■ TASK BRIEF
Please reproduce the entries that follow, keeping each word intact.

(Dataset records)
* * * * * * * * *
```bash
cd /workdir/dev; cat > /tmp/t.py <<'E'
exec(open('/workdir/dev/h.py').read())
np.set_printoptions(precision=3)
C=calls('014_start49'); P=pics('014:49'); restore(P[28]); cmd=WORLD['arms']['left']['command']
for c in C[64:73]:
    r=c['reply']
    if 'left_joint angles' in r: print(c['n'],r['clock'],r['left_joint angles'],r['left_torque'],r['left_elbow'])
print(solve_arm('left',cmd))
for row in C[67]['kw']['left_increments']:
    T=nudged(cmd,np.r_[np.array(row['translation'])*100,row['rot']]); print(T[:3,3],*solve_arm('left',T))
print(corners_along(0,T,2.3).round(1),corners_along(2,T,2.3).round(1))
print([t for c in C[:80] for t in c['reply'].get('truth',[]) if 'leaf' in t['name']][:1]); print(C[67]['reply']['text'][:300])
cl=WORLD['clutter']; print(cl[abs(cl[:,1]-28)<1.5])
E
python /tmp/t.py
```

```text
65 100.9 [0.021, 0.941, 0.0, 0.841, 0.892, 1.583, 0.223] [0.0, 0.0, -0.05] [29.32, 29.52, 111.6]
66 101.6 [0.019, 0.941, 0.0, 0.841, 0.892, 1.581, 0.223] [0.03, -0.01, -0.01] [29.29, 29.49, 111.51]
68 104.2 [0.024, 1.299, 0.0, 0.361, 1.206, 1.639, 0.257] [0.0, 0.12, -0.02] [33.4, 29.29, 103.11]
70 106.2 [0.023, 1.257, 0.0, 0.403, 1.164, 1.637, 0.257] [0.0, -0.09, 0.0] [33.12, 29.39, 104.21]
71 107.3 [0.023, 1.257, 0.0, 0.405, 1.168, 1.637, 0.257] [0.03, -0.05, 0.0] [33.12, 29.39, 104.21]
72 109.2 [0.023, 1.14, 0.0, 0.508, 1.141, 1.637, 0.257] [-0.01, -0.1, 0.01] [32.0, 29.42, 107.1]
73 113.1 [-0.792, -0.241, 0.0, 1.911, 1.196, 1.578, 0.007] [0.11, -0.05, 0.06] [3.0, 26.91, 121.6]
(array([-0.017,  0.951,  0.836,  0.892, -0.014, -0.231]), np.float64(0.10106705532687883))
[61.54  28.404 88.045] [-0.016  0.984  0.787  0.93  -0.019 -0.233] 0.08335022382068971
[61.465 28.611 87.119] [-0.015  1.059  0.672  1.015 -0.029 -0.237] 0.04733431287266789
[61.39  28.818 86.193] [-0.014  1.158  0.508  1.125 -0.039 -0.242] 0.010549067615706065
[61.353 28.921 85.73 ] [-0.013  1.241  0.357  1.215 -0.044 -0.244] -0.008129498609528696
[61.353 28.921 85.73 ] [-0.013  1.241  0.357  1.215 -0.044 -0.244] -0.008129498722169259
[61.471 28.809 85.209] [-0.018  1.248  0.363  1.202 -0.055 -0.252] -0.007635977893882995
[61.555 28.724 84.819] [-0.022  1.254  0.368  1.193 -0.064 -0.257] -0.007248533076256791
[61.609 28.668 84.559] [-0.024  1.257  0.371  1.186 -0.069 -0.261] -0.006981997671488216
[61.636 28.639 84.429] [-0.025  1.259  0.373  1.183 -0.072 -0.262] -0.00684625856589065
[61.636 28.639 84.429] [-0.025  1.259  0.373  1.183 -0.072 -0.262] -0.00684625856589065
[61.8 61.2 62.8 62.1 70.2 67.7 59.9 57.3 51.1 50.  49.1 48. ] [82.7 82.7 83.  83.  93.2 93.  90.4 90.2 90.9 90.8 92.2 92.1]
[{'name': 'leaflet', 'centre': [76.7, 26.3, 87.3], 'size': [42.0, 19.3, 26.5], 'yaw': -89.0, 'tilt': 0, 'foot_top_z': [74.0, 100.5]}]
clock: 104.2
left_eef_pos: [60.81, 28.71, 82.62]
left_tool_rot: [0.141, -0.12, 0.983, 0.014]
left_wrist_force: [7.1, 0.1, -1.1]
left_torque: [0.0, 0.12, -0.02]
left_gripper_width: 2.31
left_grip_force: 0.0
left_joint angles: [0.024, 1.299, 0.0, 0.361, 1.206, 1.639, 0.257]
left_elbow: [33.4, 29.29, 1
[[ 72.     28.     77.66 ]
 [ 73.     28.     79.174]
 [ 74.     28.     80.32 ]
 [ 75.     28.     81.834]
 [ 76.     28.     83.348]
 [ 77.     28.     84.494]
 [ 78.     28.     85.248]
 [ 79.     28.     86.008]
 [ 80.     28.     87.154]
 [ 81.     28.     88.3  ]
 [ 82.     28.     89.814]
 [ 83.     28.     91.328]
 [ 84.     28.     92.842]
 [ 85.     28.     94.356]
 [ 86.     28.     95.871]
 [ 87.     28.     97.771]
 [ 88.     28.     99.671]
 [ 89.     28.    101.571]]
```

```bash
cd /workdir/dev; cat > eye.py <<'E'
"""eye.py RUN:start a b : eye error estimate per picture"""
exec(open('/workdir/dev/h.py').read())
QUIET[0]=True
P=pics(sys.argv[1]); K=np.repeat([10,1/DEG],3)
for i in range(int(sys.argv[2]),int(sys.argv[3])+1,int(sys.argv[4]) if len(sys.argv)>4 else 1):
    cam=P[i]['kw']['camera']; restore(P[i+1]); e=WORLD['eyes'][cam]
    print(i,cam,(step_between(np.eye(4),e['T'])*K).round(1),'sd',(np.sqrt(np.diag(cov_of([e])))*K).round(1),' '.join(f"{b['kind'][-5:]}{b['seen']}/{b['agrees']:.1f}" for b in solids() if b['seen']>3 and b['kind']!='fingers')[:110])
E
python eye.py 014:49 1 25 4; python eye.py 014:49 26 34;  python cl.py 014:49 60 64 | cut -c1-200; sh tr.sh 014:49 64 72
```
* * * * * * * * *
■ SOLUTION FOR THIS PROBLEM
```bash
cd /workdir/dev; cat > /tmp/t.py <<'E'
exec(open('/workdir/dev/h.py').read())
np.set_printoptions(precision=3)
C=calls('014_start49'); P=pics('014:49'); restore(P[28]); cmd=WORLD['arms']['left']['command']
for c in C[64:73]:
    r=c['reply']
    if 'left_joint angles' in r: print(c['n'],r['clock'],r['left_joint angles'],r['left_torque'],r['left_elbow'])
print(solve_arm('left',cmd))
for row in C[67]['kw']['left_increments']:
    T=nudged(cmd,np.r_[np.array(row['translation'])*100,row['rot']]); print(T[:3,3],*solve_arm('left',T))
print(corners_along(0,T,2.3).round(1),corners_along(2,T,2.3).round(1))
print([t for c in C[:80] for t in c['reply'].get('truth',[]) if 'leaf' in t['name']][:1]); print(C[67]['reply']['text'][:300])
cl=WORLD['clutter']; print(cl[abs(cl[:,1]-28)<1.5])
E
python /tmp/t.py
```

```text
65 100.9 [0.021, 0.941, 0.0, 0.841, 0.892, 1.583, 0.223] [0.0, 0.0, -0.05] [29.32, 29.52, 111.6]
66 101.6 [0.019, 0.941, 0.0, 0.841, 0.892, 1.581, 0.223] [0.03, -0.01, -0.01] [29.29, 29.49, 111.51]
68 104.2 [0.024, 1.299, 0.0, 0.361, 1.206, 1.639, 0.257] [0.0, 0.12, -0.02] [33.4, 29.29, 103.11]
70 106.2 [0.023, 1.257, 0.0, 0.403, 1.164, 1.637, 0.257] [0.0, -0.09, 0.0] [33.12, 29.39, 104.21]
71 107.3 [0.023, 1.257, 0.0, 0.405, 1.168, 1.637, 0.257] [0.03, -0.05, 0.0] [33.12, 29.39, 104.21]
72 109.2 [0.023, 1.14, 0.0, 0.508, 1.141, 1.637, 0.257] [-0.01, -0.1, 0.01] [32.0, 29.42, 107.1]
73 113.1 [-0.792, -0.241, 0.0, 1.911, 1.196, 1.578, 0.007] [0.11, -0.05, 0.06] [3.0, 26.91, 121.6]
(array([-0.017,  0.951,  0.836,  0.892, -0.014, -0.231]), np.float64(0.10106705532687883))
[61.54  28.404 88.045] [-0.016  0.984  0.787  0.93  -0.019 -0.233] 0.08335022382068971
[61.465 28.611 87.119] [-0.015  1.059  0.672  1.015 -0.029 -0.237] 0.04733431287266789
[61.39  28.818 86.193] [-0.014  1.158  0.508  1.125 -0.039 -0.242] 0.010549067615706065
[61.353 28.921 85.73 ] [-0.013  1.241  0.357  1.215 -0.044 -0.244] -0.008129498609528696
[61.353 28.921 85.73 ] [-0.013  1.241  0.357  1.215 -0.044 -0.244] -0.008129498722169259
[61.471 28.809 85.209] [-0.018  1.248  0.363  1.202 -0.055 -0.252] -0.007635977893882995
[61.555 28.724 84.819] [-0.022  1.254  0.368  1.193 -0.064 -0.257] -0.007248533076256791
[61.609 28.668 84.559] [-0.024  1.257  0.371  1.186 -0.069 -0.261] -0.006981997671488216
[61.636 28.639 84.429] [-0.025  1.259  0.373  1.183 -0.072 -0.262] -0.00684625856589065
[61.636 28.639 84.429] [-0.025  1.259  0.373  1.183 -0.072 -0.262] -0.00684625856589065
[61.8 61.2 62.8 62.1 70.2 67.7 59.9 57.3 51.1 50.  49.1 48. ] [82.7 82.7 83.  83.  93.2 93.  90.4 90.2 90.9 90.8 92.2 92.1]
[{'name': 'leaflet', 'centre': [76.7, 26.3, 87.3], 'size': [42.0, 19.3, 26.5], 'yaw': -89.0, 'tilt': 0, 'foot_top_z': [74.0, 100.5]}]
clock: 104.2
left_eef_pos: [60.81, 28.71, 82.62]
left_tool_rot: [0.141, -0.12, 0.983, 0.014]
left_wrist_force: [7.1, 0.1, -1.1]
left_torque: [0.0, 0.12, -0.02]
left_gripper_width: 2.31
left_grip_force: 0.0
left_joint angles: [0.024, 1.299, 0.0, 0.361, 1.206, 1.639, 0.257]
left_elbow: [33.4, 29.29, 1
[[ 72.     28.     77.66 ]
 [ 73.     28.     79.174]
 [ 74.     28.     80.32 ]
 [ 75.     28.     81.834]
 [ 76.     28.     83.348]
 [ 77.     28.     84.494]
 [ 78.     28.     85.248]
 [ 79.     28.     86.008]
 [ 80.     28.     87.154]
 [ 81.     28.     88.3  ]
 [ 82.     28.     89.814]
 [ 83.     28.     91.328]
 [ 84.     28.     92.842]
 [ 85.     28.     94.356]
 [ 86.     28.     95.871]
 [ 87.     28.     97.771]
 [ 88.     28.     99.671]
 [ 89.     28.    101.571]]
```

```bash
cd /workdir/dev; cat > eye.py <<'E'
"""eye.py RUN:start a b : eye error estimate per picture"""
exec(open('/workdir/dev/h.py').read())
QUIET[0]=True
P=pics(sys.argv[1]); K=np.repeat([10,1/DEG],3)
for i in range(int(sys.argv[2]),int(sys.argv[3])+1,int(sys.argv[4]) if len(sys.argv)>4 else 1):
    cam=P[i]['kw']['camera']; restore(P[i+1]); e=WORLD['eyes'][cam]
    print(i,cam,(step_between(np.eye(4),e['T'])*K).round(1),'sd',(np.sqrt(np.diag(cov_of([e])))*K).round(1),' '.join(f"{b['kind'][-5:]}{b['seen']}/{b['agrees']:.1f}" for b in solids() if b['seen']>3 and b['kind']!='fingers')[:110])
E
python eye.py 014:49 1 25 4; python eye.py 014:49 26 34;  python cl.py 014:49 60 64 | cut -c1-200; sh tr.sh 014:49 64 72
```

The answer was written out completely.